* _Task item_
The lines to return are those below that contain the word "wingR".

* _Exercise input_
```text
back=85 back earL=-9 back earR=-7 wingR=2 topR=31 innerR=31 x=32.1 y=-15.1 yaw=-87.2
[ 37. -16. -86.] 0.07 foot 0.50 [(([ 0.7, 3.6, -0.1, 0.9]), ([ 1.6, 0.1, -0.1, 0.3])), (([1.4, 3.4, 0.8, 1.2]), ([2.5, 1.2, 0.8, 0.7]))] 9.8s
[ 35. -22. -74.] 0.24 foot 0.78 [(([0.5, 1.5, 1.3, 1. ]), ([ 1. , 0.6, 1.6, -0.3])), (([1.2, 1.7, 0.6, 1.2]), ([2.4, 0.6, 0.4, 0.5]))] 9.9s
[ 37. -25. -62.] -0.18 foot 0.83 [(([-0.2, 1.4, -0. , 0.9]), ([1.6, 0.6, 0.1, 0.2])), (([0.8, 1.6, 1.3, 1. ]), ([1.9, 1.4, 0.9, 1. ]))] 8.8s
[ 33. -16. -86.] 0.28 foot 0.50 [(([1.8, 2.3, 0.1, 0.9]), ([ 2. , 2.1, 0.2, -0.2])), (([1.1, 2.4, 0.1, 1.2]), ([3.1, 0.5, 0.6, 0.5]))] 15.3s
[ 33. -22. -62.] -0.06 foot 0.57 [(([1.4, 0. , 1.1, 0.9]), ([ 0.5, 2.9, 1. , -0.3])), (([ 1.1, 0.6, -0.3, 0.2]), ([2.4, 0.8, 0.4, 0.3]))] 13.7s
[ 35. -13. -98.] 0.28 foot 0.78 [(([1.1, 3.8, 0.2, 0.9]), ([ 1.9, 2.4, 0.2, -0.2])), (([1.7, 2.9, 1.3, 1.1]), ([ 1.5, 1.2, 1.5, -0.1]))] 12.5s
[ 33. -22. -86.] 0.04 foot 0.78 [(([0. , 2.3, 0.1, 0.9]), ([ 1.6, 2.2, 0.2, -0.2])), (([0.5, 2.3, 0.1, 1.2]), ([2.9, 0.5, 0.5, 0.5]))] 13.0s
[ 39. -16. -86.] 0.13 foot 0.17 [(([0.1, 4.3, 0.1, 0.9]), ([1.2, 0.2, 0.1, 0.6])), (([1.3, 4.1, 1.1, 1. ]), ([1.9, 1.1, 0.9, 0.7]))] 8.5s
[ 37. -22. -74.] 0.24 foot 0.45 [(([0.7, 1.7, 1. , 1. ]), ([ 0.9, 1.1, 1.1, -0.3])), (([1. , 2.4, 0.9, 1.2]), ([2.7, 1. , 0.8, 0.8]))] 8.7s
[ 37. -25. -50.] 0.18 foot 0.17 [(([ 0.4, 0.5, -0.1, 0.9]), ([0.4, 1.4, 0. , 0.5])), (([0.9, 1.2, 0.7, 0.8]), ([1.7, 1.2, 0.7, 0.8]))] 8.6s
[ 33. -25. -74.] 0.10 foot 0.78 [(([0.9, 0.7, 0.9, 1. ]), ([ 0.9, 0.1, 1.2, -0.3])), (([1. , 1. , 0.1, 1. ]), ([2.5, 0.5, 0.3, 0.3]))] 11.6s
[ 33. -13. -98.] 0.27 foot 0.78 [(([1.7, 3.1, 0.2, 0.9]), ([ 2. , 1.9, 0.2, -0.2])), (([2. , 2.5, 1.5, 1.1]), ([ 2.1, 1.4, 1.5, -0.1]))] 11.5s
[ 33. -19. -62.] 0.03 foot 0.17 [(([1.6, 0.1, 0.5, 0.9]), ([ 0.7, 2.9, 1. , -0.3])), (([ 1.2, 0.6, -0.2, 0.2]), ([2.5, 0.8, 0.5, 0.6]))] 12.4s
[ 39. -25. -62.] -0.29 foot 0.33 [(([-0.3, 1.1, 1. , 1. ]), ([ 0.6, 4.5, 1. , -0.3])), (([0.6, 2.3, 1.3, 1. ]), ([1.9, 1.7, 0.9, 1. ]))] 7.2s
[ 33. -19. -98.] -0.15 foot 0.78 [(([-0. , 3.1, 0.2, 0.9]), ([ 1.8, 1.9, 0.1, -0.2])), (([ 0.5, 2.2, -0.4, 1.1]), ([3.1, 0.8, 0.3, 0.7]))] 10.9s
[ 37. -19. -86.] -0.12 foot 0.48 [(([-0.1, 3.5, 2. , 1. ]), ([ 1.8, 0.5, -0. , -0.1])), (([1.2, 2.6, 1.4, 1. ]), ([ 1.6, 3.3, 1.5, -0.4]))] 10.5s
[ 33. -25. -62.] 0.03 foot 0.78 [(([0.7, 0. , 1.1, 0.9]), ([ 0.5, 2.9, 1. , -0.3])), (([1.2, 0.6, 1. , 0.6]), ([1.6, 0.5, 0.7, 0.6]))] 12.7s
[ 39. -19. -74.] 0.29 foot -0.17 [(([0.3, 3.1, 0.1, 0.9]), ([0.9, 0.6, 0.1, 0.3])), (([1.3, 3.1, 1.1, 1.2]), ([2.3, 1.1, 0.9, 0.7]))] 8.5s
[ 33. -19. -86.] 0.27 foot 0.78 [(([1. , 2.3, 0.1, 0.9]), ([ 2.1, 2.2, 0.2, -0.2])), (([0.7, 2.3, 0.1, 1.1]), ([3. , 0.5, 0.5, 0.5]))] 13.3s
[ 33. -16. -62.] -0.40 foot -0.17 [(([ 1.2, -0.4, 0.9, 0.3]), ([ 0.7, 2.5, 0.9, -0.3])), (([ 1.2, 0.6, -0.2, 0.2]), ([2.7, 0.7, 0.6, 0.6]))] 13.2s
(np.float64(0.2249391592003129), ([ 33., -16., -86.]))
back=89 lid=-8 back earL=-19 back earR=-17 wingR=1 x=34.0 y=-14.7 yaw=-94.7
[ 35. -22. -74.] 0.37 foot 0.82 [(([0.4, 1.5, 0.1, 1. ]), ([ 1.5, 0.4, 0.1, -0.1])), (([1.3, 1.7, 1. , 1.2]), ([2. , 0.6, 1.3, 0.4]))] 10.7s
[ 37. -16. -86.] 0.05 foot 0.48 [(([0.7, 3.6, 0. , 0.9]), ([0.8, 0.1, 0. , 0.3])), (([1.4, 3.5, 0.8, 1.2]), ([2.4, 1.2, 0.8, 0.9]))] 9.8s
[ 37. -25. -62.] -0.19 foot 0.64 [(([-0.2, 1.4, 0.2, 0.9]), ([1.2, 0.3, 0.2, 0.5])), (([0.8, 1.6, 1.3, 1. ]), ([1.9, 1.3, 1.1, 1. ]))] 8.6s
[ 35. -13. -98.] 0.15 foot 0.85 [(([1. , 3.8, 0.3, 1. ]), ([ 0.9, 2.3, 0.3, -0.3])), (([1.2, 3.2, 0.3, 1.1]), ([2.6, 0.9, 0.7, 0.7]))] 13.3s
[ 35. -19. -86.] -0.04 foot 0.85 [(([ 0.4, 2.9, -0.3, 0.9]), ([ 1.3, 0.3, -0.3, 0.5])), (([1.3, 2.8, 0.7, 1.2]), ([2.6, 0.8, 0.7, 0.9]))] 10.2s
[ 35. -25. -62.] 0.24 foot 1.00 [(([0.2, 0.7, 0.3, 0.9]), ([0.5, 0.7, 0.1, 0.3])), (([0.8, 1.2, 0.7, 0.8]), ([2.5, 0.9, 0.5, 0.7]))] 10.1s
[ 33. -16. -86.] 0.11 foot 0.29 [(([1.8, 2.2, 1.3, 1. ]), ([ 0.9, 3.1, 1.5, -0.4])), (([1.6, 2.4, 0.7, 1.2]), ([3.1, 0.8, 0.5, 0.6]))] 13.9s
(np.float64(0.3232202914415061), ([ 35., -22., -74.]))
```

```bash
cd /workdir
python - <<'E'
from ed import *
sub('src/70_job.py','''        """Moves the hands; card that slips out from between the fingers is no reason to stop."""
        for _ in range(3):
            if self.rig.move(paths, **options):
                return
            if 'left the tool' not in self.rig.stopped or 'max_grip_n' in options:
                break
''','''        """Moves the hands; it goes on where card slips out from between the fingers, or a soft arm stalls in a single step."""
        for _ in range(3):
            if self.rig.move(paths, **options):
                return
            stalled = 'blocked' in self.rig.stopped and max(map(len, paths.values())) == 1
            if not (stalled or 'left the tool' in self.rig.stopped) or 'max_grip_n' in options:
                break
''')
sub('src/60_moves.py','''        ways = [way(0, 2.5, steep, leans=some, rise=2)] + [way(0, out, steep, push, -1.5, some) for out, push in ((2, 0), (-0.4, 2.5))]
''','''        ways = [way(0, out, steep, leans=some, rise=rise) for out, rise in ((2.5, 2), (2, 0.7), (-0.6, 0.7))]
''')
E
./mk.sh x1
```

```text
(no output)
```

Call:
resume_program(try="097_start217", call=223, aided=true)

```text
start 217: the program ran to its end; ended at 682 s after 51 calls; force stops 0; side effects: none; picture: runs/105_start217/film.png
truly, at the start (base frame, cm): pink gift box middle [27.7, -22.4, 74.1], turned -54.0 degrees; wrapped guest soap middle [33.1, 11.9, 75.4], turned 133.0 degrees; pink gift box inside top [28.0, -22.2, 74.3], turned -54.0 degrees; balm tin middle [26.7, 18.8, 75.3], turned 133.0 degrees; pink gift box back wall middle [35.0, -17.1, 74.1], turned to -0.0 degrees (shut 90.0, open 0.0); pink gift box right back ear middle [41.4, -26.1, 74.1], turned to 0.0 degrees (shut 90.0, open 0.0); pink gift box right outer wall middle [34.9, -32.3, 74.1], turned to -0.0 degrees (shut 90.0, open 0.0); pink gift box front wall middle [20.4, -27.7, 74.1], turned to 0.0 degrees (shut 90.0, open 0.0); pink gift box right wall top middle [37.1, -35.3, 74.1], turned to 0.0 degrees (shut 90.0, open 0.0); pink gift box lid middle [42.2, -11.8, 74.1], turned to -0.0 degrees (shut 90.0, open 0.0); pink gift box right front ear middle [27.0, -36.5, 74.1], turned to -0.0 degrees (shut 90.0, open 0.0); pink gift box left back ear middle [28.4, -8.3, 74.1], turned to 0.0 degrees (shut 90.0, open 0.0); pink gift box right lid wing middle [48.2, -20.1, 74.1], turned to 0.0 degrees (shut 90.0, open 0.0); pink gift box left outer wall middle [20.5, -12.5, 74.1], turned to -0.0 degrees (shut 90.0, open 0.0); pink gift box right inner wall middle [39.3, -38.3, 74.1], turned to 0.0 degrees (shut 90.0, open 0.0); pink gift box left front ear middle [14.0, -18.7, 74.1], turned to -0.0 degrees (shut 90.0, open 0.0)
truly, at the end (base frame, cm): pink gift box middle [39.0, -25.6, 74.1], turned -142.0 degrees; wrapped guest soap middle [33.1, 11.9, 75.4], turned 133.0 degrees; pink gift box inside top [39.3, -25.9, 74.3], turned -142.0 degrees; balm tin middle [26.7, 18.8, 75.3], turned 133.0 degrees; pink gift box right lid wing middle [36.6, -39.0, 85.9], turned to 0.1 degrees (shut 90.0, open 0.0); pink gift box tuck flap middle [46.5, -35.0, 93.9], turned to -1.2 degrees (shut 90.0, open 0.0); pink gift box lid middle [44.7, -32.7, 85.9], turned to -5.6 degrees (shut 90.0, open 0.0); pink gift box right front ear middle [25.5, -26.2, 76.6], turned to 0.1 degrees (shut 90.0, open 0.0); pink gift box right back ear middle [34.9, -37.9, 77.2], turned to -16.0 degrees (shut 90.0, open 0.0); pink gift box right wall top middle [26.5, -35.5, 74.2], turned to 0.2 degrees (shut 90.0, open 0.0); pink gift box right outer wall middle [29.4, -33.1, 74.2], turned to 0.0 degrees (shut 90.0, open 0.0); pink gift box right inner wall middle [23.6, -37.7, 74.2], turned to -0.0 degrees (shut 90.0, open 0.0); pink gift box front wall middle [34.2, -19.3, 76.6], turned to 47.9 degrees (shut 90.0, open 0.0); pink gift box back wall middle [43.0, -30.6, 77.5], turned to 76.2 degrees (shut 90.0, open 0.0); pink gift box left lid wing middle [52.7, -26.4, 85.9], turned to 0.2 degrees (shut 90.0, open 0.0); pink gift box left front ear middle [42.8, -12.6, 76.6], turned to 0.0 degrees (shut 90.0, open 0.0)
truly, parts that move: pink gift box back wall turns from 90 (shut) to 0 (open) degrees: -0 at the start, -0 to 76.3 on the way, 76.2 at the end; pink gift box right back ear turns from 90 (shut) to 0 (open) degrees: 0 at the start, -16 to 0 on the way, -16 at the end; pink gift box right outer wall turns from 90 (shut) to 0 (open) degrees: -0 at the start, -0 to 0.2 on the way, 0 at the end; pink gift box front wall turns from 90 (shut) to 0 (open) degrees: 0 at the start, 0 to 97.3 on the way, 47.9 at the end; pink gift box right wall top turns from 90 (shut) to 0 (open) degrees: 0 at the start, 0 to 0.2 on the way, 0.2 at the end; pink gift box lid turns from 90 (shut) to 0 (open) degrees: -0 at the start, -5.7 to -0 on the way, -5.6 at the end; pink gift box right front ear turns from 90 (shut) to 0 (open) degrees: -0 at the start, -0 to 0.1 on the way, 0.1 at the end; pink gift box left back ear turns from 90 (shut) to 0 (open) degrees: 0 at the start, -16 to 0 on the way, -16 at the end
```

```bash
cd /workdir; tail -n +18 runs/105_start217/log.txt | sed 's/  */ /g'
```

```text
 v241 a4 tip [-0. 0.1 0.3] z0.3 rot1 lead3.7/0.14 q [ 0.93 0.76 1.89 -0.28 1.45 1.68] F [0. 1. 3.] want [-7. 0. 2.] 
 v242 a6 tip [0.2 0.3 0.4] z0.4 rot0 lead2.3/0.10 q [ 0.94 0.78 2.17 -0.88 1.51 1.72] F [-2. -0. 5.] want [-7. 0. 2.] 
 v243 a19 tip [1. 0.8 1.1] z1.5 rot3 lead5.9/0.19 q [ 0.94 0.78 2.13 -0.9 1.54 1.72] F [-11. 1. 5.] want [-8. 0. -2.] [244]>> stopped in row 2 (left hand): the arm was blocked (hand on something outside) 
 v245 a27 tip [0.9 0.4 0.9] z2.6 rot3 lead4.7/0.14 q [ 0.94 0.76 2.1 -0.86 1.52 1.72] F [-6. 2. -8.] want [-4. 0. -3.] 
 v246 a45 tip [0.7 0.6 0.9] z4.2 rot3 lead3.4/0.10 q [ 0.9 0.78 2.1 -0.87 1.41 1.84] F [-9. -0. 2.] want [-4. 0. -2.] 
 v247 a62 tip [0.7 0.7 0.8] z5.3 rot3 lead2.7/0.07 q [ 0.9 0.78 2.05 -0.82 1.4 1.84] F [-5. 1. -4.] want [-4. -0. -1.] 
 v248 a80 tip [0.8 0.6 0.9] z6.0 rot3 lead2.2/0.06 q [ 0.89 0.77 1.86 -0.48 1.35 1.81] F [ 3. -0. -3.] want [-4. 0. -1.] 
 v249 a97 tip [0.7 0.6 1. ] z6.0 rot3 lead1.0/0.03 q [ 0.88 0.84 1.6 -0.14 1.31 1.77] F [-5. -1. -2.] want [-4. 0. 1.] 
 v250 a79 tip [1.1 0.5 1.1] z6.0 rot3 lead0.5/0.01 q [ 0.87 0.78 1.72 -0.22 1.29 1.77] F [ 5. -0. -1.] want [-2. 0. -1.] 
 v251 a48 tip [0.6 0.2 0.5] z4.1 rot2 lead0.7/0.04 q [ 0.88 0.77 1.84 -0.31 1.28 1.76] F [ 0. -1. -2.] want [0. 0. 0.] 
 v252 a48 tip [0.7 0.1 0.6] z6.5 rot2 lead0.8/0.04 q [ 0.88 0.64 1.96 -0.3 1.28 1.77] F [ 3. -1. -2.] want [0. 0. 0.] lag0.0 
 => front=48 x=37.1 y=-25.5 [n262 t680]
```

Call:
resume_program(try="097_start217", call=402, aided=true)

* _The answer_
back=85 back earL=-9 back earR=-7 wingR=2 topR=31 innerR=31 x=32.1 y=-15.1 yaw=-87.2
back=89 lid=-8 back earL=-19 back earR=-17 wingR=1 x=34.0 y=-14.7 yaw=-94.7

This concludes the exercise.